My inner-self is still finding her way back. I feel the same pain about stifling myself to try to fit a role someone else had decided for me. I'm trying no to have regrets, but there is still a grieving and recovery period.
I'm a lot older than you and my cult life had not left me in a good position re employment etc. I hugely regret that. All the creativity, time, resourcefulness that I put into the cult, could have built up a good career.
I admire your husband for realising what he had lived like and how it affected you. Mine went through a similar thought process. I also felt angry with him.
At least you're not raising your children in that community.
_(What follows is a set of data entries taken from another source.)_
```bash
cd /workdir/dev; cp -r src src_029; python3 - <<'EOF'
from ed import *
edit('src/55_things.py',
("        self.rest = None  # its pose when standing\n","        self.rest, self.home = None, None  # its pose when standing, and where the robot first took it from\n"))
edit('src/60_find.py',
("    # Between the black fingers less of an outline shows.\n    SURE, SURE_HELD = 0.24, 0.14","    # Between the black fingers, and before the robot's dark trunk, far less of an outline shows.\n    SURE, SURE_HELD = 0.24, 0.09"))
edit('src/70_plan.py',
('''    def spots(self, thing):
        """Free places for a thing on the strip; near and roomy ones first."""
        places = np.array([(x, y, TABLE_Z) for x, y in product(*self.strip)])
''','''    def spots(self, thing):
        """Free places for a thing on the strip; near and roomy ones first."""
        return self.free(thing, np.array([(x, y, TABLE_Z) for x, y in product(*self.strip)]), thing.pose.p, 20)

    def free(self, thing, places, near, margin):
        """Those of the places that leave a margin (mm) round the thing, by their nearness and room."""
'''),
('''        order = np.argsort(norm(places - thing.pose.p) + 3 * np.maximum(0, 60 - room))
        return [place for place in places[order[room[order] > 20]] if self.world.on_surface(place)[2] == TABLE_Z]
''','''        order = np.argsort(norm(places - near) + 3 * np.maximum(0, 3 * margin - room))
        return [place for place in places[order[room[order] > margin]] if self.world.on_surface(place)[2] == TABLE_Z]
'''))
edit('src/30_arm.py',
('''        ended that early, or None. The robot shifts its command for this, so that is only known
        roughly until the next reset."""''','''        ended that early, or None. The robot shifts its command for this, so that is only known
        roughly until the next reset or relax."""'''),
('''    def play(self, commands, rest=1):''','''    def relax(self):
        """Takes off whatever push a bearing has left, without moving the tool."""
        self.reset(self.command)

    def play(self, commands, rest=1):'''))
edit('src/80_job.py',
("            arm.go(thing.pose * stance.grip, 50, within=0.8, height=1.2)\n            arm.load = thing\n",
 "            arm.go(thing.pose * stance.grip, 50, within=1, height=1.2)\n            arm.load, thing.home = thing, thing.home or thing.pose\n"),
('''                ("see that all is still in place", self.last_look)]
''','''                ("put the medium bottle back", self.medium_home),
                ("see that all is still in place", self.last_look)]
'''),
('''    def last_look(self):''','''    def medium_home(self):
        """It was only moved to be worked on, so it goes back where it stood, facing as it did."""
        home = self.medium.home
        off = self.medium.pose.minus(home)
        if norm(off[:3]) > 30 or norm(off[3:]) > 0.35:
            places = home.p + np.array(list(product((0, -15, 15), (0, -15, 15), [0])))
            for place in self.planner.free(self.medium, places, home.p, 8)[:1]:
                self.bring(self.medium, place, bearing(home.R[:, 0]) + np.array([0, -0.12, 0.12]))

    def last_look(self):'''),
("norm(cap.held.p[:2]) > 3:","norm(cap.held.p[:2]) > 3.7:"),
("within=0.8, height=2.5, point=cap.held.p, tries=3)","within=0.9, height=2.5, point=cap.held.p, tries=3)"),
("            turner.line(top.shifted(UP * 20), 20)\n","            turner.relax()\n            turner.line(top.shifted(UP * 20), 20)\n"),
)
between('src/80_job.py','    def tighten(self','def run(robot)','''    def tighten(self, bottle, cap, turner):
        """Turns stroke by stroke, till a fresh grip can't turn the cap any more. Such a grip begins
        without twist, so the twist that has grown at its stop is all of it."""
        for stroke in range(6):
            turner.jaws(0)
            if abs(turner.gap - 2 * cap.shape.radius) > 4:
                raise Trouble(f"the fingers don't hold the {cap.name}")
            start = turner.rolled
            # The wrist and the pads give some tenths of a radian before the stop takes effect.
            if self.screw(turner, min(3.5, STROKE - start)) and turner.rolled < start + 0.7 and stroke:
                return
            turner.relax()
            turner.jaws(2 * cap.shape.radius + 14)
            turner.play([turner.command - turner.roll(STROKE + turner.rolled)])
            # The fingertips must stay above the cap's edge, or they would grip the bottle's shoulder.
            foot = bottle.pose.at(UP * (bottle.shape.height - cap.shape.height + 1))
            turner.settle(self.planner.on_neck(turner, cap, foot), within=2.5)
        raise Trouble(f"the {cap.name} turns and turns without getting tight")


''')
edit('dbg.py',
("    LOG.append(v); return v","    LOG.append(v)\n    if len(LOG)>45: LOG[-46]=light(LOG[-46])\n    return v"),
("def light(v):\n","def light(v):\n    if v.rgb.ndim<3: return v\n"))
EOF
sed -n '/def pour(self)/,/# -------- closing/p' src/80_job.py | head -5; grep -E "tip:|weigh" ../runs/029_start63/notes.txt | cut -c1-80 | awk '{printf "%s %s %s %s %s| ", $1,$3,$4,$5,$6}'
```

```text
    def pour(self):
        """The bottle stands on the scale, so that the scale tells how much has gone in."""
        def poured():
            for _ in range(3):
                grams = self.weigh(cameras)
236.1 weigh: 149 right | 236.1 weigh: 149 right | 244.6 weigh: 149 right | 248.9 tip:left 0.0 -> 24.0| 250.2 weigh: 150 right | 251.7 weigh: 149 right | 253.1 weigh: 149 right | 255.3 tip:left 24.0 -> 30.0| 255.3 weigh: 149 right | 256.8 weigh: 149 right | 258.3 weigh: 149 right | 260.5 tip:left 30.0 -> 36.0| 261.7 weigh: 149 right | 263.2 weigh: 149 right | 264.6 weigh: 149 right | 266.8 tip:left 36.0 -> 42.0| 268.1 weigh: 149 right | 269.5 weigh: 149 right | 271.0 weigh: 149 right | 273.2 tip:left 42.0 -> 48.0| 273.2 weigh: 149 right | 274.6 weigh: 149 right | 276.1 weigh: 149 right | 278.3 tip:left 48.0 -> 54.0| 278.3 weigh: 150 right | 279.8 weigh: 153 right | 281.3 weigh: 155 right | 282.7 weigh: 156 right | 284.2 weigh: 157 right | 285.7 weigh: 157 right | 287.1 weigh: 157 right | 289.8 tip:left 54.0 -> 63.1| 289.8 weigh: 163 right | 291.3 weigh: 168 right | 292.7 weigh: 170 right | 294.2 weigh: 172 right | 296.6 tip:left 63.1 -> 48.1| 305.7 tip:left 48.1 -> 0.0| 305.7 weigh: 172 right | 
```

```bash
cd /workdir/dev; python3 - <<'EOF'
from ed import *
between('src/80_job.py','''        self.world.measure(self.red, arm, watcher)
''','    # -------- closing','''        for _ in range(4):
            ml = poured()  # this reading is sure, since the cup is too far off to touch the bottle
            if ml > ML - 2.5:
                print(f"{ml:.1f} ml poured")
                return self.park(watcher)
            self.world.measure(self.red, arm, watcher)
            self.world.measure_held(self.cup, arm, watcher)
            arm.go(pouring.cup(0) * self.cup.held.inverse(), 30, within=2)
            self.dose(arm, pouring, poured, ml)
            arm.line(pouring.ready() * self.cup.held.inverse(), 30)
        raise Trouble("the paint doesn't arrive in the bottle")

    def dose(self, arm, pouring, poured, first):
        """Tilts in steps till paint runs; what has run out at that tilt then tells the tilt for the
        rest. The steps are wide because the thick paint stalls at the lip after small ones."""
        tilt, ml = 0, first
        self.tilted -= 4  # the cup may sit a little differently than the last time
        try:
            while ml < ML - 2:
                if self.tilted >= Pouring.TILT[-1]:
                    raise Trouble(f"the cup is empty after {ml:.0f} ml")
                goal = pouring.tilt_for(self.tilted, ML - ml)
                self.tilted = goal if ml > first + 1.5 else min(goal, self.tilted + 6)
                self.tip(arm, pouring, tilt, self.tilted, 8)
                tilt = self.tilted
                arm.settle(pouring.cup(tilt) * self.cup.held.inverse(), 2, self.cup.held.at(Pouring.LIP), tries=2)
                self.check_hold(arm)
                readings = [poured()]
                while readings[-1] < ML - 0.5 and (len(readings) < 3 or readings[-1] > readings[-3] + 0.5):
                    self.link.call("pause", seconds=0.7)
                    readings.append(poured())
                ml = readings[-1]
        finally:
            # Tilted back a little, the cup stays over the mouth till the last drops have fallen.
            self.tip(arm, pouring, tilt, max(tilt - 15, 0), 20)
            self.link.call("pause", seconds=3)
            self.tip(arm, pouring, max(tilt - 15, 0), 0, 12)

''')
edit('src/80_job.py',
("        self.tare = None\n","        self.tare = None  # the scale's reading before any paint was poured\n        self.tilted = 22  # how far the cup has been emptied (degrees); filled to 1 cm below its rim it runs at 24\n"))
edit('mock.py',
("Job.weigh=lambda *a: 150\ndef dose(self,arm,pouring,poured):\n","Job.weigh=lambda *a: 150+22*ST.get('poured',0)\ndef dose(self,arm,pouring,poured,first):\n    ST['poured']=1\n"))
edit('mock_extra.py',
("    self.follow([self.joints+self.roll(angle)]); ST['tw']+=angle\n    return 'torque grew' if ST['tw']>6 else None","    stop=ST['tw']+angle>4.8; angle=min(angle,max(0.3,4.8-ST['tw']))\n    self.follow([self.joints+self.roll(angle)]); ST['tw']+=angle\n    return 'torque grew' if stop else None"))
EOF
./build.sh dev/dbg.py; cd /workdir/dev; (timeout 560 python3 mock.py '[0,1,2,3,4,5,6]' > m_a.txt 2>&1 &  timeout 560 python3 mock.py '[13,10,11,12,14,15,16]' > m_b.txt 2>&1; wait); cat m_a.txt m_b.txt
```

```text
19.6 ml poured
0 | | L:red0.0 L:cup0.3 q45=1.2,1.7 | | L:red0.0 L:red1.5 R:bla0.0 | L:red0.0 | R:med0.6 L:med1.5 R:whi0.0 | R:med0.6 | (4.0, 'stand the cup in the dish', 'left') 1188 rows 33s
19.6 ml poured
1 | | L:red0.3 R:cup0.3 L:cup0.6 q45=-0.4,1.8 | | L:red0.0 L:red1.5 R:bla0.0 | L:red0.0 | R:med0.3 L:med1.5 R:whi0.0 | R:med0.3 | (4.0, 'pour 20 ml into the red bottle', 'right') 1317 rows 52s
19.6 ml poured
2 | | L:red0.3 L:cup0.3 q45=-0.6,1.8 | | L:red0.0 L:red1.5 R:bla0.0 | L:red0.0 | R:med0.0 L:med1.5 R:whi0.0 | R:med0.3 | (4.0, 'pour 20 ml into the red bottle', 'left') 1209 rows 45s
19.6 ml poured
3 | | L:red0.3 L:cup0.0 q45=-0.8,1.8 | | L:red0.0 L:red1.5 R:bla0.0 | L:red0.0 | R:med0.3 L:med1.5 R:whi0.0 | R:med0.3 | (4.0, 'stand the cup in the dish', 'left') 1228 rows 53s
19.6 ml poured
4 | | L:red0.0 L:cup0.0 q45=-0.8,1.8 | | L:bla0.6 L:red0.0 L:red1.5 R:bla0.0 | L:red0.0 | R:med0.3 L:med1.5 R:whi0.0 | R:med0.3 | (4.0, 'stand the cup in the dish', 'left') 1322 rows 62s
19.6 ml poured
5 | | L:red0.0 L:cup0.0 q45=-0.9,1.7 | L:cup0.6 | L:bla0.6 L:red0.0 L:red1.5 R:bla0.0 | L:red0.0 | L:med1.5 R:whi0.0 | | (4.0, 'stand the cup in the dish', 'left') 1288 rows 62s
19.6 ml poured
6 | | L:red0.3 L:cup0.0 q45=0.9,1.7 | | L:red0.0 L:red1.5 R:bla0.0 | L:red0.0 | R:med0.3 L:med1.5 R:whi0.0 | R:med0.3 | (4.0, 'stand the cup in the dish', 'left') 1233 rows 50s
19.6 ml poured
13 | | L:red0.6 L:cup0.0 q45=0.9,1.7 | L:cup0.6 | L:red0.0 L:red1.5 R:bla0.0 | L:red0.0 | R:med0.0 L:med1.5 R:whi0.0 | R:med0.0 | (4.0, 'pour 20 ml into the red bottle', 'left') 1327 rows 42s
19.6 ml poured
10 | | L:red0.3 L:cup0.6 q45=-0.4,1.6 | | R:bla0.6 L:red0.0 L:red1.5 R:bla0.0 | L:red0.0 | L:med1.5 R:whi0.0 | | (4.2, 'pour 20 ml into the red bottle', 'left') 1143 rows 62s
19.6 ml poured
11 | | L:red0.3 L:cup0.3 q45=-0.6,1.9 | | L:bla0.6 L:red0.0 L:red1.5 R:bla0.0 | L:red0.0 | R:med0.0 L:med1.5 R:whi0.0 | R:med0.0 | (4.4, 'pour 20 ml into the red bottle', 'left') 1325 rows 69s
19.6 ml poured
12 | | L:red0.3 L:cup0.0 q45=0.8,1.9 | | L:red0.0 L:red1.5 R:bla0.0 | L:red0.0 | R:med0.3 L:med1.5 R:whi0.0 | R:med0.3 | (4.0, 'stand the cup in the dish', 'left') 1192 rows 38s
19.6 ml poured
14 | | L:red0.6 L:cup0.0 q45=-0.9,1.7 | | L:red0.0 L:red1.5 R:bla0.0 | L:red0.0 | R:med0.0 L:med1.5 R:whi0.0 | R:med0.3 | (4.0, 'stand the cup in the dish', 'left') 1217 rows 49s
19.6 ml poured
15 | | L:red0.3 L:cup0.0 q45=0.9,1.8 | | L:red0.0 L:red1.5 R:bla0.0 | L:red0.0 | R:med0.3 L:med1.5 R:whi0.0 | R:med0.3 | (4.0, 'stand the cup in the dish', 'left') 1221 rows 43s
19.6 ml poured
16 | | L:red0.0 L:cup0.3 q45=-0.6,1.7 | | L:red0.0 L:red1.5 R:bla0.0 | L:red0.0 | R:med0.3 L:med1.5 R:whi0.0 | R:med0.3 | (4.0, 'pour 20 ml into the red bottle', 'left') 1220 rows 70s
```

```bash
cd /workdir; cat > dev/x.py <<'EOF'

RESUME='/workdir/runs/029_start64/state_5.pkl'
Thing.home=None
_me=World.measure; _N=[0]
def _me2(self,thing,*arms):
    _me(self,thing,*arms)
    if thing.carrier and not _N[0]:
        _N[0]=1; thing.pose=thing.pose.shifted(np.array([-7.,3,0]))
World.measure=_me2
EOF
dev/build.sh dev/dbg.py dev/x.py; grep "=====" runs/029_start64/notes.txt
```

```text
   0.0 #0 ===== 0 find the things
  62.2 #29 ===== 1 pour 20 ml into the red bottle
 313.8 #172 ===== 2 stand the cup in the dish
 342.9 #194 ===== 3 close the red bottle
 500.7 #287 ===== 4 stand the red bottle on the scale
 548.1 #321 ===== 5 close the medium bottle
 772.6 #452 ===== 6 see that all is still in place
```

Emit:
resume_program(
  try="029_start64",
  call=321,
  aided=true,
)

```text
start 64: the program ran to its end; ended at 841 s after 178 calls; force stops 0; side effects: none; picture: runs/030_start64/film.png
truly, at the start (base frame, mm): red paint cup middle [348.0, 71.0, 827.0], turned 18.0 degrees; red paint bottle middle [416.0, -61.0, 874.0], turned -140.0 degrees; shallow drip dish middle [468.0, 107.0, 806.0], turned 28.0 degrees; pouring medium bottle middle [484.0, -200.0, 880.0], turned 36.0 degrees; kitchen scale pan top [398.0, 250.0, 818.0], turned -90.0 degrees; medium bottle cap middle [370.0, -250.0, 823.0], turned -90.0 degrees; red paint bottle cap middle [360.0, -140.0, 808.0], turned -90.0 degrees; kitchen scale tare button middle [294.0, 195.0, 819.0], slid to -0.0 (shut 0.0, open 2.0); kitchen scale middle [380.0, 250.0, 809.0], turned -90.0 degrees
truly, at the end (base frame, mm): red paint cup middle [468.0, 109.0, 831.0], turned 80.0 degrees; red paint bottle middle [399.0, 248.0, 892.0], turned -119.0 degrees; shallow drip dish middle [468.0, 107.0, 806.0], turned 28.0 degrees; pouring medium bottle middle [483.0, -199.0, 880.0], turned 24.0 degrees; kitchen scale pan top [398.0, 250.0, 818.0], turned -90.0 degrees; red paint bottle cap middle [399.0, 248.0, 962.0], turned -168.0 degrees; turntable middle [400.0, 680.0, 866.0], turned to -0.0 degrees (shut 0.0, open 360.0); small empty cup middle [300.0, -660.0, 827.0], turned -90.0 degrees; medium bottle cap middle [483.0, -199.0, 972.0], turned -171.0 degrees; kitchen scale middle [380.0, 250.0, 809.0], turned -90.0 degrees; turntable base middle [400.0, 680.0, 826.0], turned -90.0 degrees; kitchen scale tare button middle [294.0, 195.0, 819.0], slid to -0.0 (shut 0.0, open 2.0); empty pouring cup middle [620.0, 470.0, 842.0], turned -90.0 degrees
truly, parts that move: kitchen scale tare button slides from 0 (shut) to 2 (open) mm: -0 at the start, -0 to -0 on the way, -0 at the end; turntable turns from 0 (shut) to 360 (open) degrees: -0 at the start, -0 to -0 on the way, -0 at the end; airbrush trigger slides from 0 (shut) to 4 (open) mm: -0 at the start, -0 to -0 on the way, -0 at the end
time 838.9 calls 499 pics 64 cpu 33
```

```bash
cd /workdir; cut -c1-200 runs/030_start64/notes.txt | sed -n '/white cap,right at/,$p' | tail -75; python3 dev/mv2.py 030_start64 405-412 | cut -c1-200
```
I did Sad.
They too had to recover, to differing degrees.

TheHoneyBadger · 19/06/2014 17:08

you know, and i don't say this lightly but just in case it hasn't actually occurred to you, if he is genuinely sorry he should be willing at your request to move out and give you some space for a while.

if you want it that is.

some time to yourself to process and some time in which he proves himself different and a gradual relationship rebuild.

just a thought.

adaorarda · 19/06/2014 17:23

i've thought about a moving out scenario but it's not something i want. he has been a very different person for the last 2-3 years. i'm not concerned about him proving anything about himself to me. he's only giving voice to things that changed some time ago. our home life is happy.

i'm just having to come to terms with all the lies i told myself, and all the fear i've felt that i've carefully ignored. i'm glad he brought it all up, otherwise i don't know if i would have had an outlet for any of it. i would have ignored it for much longer.

he is great and has been for years.
i just haven't caught up with the change. it's not either of our faults. it just is what it is. fucks me off though.

OP posts:
adaorarda · 04/07/2014 18:43

just wanted to update saying that i managed to find a counsellor who could take me at a time that is vaguely workable and i have an appt for next week, looks like. been feeling a bit worse some days. keep waiting for PMT to pass, then it does but no relief.

and also i managed to talk to dh twice about my feelings, since starting this thread, and that is a major step forward. no issues talking about it. of course he wants to "fix" it/take it away so i don't have to feel bad, but has acknowledged that he can't, can only listen etc. it's hard because we both end up quite triggered and sad after talking. but as he pointed out, the alternative is to skirt around it and he never knows why i'm acting sad and offish and it could all get worse...

we have shared a lot about our respective parents and how we feel about them. i realised that i am, right now, at the exact age that my mother was when things started to go properly wrong in our family. my eldest is also the exact age i was at the time (i was also eldest). i feel sure that this is also playing a part in triggering difficult feelings. i feel some envy for my eldest based on his childhood vs mine (not that he knows that!) and carry a lot of fear that i will devastate his life like my mother did mine.

funny a lot of the feelings have moved away from past dh/relationship issues and towards my mother, who i held a candle for for quite a long time after we left the community. i may finally be coming to terms with how badly she let me down. have also recently had a call from one of my siblings who seems to be slowly breaking away from the community. am trying to remain detached but supportive to prevent disappointment. very hard.

i'm just blathering now. want to keep a record of it all i think. still very resentful (not sure who of, tbh) that i can't just "be happy".